Ky. takes black lung x-ray reads away from radiologists

By Brian Casey, staff writer

April 3, 2018 -- Radiologists in Kentucky are no longer allowed to read x-rays of miners who claim to have black lung disease under legislation signed into law last week. Instead, the law gives pulmonologists the exclusive right to interpret such studies, according to a March 31 report by NPR.

The law is widely seen as an effort to cut down on claims for black lung disease by passing the responsibility for interpreting the studies from radiologists, who tend to diagnose the disease more often, to pulmonologists, who are seen as being friendlier to the coal industry, according to the article. Previously, any physician certified by the federal government could interpret the studies, according to NPR. The program is colloquially known as the B-reader program.

Another problem with the new law is that only six pulmonologists in the state are certified to interpret black lung studies under the B-reader program, which is administered by the U.S. National Institute for Occupational Safety and Health (NIOSH).

In addition, of these six pulmonologists, four have histories of working for coal mining companies or their insurers, while one is semiretired and will lose his NIOSH certification on June 1. That leaves one pulmonologist who usually works for coal workers rather than companies, according to NPR.

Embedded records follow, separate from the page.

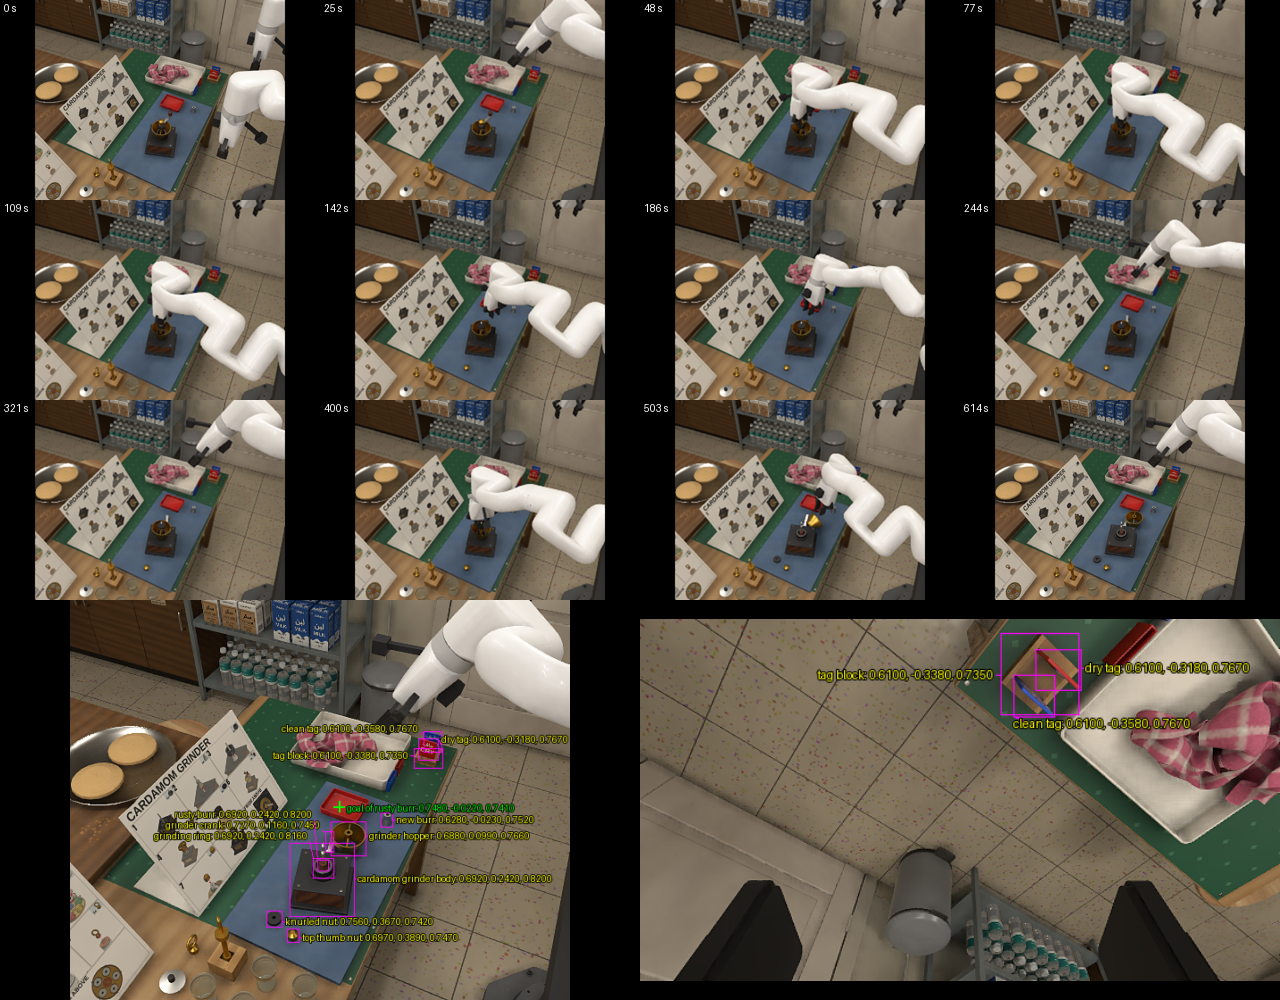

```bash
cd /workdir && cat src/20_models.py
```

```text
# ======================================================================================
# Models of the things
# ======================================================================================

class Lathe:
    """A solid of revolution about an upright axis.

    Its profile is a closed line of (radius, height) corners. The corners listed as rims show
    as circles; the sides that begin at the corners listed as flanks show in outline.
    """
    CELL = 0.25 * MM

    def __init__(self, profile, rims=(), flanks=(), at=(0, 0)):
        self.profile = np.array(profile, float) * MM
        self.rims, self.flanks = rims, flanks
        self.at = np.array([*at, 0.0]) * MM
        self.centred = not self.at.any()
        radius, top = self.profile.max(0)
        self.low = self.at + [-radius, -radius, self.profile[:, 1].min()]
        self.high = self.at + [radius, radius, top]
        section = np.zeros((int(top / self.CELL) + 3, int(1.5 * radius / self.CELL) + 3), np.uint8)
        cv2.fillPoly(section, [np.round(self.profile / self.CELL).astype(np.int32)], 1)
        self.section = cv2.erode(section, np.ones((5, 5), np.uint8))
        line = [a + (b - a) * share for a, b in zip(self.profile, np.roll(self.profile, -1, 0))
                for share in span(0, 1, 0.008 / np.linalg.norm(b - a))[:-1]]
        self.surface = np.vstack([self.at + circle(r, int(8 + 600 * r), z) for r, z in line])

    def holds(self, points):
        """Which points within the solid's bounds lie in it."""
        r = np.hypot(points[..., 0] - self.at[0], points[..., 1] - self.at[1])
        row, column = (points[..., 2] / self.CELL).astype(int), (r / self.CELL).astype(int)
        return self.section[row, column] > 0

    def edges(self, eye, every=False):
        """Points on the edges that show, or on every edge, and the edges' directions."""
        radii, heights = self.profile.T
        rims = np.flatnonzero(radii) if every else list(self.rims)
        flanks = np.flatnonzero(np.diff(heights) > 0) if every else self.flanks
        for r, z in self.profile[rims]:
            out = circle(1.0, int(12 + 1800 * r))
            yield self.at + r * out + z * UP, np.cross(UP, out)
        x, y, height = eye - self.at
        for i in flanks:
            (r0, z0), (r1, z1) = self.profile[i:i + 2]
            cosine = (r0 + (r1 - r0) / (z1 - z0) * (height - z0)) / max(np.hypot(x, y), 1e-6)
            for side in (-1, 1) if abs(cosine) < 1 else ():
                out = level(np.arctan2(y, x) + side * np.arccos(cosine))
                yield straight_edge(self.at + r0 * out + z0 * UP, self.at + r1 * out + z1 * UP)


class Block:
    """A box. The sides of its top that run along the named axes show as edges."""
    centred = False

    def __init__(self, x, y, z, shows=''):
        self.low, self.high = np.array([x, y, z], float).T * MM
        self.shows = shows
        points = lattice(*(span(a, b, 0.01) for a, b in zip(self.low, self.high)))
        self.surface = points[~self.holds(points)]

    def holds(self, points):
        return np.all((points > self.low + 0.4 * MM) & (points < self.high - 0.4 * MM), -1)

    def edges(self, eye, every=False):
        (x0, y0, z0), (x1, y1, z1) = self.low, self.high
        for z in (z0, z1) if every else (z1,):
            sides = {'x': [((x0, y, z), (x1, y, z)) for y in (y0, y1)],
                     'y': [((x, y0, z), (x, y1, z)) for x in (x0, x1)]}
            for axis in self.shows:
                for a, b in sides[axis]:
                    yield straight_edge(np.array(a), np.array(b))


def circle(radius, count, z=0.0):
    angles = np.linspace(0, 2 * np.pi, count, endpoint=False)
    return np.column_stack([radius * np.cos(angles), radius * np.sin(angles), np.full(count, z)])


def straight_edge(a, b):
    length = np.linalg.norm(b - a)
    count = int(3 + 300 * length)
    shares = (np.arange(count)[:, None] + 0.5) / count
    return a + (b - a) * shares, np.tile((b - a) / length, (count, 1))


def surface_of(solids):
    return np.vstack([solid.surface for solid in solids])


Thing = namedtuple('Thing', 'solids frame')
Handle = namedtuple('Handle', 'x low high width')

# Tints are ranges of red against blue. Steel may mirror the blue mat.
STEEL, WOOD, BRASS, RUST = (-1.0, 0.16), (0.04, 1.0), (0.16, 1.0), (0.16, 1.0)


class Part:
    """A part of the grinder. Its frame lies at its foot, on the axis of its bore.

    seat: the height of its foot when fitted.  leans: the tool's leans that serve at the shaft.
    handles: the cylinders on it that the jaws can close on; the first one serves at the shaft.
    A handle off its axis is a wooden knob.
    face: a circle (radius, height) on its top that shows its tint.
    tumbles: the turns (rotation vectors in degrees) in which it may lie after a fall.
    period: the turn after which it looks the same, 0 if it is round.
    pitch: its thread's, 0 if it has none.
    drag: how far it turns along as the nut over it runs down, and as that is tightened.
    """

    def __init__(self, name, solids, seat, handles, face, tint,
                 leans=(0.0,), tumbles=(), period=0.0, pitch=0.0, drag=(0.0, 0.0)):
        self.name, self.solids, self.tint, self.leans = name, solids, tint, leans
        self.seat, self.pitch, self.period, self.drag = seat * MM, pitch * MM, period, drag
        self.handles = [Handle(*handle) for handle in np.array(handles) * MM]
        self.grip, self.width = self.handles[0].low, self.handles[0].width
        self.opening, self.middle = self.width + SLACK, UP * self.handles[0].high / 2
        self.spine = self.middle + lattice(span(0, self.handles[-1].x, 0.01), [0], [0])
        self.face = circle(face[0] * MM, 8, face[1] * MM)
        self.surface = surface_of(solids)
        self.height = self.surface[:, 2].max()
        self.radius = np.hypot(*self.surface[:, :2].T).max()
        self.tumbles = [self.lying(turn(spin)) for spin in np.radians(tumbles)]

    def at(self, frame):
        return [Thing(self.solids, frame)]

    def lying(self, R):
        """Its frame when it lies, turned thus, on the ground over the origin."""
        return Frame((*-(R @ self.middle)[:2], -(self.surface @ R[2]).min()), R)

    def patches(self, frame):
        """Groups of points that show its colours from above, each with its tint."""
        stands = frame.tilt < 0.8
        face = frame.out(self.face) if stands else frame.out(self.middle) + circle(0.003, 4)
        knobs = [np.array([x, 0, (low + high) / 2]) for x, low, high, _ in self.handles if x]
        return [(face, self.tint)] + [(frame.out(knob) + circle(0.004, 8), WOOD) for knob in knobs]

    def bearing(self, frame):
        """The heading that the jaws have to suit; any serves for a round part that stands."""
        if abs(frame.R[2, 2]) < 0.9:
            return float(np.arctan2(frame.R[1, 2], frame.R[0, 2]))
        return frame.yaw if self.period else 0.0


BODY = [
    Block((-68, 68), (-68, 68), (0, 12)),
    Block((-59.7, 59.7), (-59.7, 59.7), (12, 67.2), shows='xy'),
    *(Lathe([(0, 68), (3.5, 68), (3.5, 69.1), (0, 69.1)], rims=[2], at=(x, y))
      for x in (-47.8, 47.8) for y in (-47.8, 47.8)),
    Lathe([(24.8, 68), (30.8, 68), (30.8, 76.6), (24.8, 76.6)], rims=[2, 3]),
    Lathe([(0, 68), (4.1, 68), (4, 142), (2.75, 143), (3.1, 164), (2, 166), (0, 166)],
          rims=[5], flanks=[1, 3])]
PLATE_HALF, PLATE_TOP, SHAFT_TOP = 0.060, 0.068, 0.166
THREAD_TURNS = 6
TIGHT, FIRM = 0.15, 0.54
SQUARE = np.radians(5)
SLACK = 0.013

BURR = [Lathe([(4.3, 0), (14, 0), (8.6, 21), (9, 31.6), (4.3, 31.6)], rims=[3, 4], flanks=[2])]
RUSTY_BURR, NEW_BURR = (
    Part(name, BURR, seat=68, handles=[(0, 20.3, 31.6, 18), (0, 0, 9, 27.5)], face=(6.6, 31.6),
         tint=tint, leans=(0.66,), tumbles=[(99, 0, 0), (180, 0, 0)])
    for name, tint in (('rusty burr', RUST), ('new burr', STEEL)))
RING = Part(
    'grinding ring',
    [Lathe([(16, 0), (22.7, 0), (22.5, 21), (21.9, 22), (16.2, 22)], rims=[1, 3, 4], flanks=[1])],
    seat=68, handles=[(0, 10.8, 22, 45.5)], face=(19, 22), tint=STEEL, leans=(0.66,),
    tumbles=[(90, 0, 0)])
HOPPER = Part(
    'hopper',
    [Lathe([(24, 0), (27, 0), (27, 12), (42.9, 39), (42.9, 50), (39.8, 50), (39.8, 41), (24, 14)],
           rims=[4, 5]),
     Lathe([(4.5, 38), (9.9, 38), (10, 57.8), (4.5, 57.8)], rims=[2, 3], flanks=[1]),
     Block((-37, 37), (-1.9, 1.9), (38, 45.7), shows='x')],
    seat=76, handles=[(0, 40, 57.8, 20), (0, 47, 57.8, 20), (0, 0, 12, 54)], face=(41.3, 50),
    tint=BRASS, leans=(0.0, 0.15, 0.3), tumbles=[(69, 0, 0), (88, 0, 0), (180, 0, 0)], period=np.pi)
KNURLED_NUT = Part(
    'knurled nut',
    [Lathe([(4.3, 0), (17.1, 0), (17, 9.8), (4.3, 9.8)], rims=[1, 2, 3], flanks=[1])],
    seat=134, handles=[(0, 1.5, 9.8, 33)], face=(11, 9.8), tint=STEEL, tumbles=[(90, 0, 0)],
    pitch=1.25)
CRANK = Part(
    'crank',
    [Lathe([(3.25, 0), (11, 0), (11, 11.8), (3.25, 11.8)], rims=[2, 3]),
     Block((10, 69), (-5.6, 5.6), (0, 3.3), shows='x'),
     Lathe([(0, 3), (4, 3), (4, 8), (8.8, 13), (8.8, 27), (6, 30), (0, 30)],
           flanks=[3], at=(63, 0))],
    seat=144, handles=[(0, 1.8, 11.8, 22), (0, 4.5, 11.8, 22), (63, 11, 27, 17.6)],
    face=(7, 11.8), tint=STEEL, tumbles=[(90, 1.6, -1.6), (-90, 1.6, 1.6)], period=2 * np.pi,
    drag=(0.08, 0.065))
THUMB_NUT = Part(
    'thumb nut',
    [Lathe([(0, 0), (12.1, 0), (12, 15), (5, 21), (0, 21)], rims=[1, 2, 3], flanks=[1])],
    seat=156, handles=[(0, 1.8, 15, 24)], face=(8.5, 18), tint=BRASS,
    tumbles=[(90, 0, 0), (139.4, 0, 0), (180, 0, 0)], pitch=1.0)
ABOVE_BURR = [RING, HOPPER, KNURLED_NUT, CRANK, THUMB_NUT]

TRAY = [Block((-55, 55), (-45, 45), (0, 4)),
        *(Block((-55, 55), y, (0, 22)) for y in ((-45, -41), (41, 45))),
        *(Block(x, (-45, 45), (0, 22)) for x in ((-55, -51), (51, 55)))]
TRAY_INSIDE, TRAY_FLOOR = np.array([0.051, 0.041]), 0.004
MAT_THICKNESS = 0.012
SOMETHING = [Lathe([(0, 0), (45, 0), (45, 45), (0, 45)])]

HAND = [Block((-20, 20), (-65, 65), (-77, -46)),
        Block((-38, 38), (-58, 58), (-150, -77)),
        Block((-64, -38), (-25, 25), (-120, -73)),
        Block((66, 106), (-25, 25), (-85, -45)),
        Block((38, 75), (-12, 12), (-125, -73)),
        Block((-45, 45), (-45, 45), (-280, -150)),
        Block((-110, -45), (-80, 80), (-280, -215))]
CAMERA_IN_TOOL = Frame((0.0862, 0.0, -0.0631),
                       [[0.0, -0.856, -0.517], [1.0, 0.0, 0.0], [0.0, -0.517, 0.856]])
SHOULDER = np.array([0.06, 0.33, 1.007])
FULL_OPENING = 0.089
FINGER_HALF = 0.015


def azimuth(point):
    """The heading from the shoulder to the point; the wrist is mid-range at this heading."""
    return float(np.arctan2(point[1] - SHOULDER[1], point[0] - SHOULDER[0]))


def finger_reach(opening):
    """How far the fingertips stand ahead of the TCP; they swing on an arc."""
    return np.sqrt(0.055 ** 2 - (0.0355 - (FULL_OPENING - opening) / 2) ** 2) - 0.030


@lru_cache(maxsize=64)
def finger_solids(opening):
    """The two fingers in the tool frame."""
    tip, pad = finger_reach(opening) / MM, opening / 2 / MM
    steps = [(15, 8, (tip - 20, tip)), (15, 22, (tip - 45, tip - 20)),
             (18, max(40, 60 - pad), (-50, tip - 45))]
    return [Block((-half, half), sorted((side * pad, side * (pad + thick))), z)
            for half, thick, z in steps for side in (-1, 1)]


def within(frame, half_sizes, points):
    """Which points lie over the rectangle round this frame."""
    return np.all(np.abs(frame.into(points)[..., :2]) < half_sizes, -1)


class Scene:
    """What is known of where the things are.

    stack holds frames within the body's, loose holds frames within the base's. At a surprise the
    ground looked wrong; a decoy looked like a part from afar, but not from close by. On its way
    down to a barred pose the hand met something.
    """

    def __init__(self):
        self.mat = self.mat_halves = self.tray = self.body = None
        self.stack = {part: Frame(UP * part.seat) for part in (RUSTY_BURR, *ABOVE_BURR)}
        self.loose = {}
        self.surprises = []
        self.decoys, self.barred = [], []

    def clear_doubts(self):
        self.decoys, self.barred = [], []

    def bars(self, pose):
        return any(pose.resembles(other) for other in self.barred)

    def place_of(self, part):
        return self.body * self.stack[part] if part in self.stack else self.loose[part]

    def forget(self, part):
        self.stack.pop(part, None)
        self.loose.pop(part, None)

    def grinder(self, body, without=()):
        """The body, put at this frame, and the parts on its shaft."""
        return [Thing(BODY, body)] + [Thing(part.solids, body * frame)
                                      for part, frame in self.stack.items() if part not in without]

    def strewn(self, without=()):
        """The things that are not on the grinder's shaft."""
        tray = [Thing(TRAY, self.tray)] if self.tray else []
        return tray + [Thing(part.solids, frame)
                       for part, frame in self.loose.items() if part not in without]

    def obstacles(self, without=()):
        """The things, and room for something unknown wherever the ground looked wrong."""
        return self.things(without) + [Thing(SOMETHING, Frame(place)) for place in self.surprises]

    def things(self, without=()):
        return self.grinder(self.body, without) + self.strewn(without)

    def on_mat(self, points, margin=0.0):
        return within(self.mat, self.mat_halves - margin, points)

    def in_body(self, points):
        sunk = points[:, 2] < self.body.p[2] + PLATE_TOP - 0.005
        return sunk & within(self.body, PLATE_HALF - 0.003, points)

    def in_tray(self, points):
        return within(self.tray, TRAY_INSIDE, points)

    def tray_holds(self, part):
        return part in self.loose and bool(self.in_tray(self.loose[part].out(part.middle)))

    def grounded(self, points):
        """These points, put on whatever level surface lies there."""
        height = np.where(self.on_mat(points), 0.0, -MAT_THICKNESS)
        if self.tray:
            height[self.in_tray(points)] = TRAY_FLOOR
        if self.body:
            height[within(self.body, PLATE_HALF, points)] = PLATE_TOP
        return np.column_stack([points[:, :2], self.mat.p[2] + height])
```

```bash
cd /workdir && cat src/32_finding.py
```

If a miner is able to prove he or she has black lung disease, the benefits are paid by coal mining companies or their insurers. As a result, coal mining firms often challenge the findings of x-ray reports that are positive for black lung.

Fewer miners could qualify for benefits under the new Kentucky law. What's more, NPR quoted a recent study that found that radiologists generally were better than pulmonologists at passing the exam required to become certified under the B-reader program.

The NPR story featured Dr. Brandon Crum, a radiologist in Pikeville, KY, who alerted researchers to a resurgence of black lung disease in his community that occurred from 2015 to 2016. Crum encountered a cluster of 60 black lung cases at his practice, whereas the NIOSH program had previously recorded 99 cases of the disease across the entire U.S. over a five-year period, according to an article in the Week. Researchers from the U.S. Centers for Disease Control and Prevention (CDC) documented their findings in a study published December 2016.

The legislator who wrote the new Kentucky law, Rep. Adam Koenig (R), said he drafted the law based on expertise of "those who understand the issue -- the industry, coal companies, and attorneys," according to NPR.